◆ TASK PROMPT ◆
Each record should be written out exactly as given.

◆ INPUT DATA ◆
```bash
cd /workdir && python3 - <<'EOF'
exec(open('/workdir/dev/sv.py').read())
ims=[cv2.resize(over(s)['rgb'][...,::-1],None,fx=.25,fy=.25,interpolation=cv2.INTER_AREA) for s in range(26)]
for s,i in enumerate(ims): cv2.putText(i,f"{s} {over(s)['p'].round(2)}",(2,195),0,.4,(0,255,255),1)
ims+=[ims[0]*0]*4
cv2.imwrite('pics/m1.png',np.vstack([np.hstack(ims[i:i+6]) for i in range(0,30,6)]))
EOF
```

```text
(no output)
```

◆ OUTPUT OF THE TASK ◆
```bash
cd /workdir && python3 - <<'EOF'
exec(open('/workdir/dev/sv.py').read())
ims=[cv2.resize(over(s)['rgb'][...,::-1],None,fx=.25,fy=.25,interpolation=cv2.INTER_AREA) for s in range(26)]
for s,i in enumerate(ims): cv2.putText(i,f"{s} {over(s)['p'].round(2)}",(2,195),0,.4,(0,255,255),1)
ims+=[ims[0]*0]*4
cv2.imwrite('pics/m1.png',np.vstack([np.hstack(ims[i:i+6]) for i in range(0,30,6)]))
EOF
```

```text
(no output)
```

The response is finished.